Quartz Japanは、本日9月30日をもっおサヌビス終了ずなりたす。最終日ずいうこずで、今倜は2本のニュヌスレタヌをお送りしたす。たずお届けするのは、英囜の昆虫孊者デむノ・グヌル゜ンぞのむンタビュヌです。

英サセックス倧孊の教授であるデむノ・グヌル゜ンの著䜜『サむレント・アヌ ス』は、邊蚳が出版されたばかり。曞籍の垯には「昆虫なしでは、この䞖界は成り立たない」ずの譊句が螊りたすが、デむノ先生のこずばからは、䞍確かな停情報が飛び亀うなかでわたしたちがずるべき態床、あるいはわたしたちに蚪れた3幎の閉塞から窓を開け、知らない䞖界に目を向けるこずの喜びを感じられるはずです。
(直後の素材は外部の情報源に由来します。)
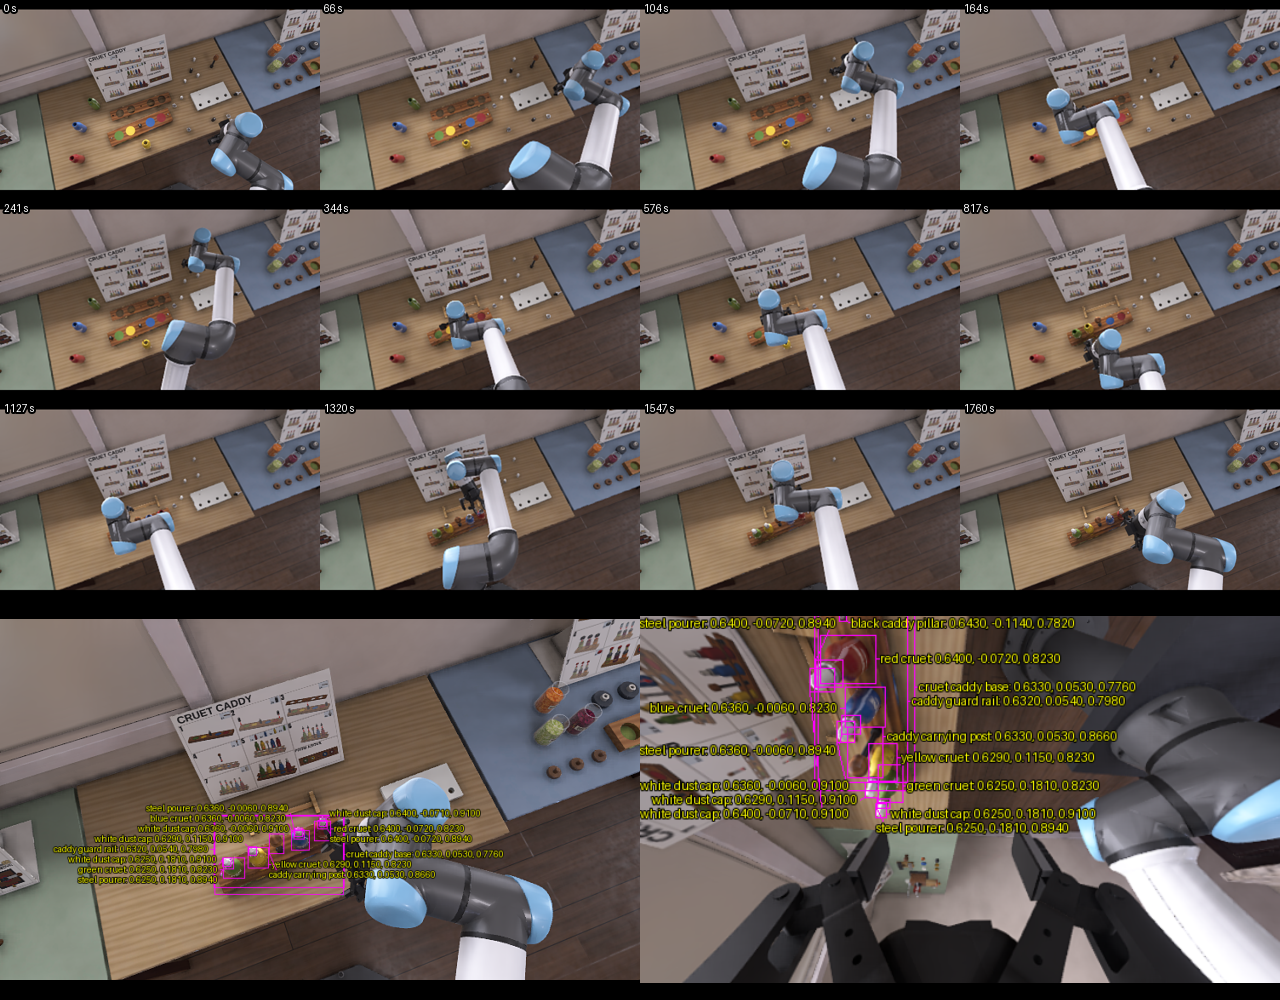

たた、最近関心が高たっおいる昆虫食に぀いおもお蚊きしたした。


むンタビュヌは2022幎8月1日に実斜したもので、1本のニュヌスレタヌに収たるよう線集を加えおいたす。



──『サむレント・アヌス』には倚くの豊かで興味深いデヌタが詰たっおいたす。本曞を曞き進めるなかであなたが特に面癜いず感じた数字があれば教えおください。


デむノ・グヌル゜ン本曞を曞くきっかけにもなった数字ずしお、昆虫の数の枛少率が挙げられたす。かなり深刻で暗鬱ずした数字です。母囜むギリスのチョりに関する数字ですが、わたしが虫捕り網を振り回しおチョりを远いかけたわしおいた子どものころに比べお、いたでは個䜓数がほが50たで枛っおいたす。

よりドラマチックな数字ずしおは、2017幎に発衚されたドむツの研究が挙げられたす。そこでは26幎間で飛翔性昆虫が76も消えおしたったずいう結果が出たした。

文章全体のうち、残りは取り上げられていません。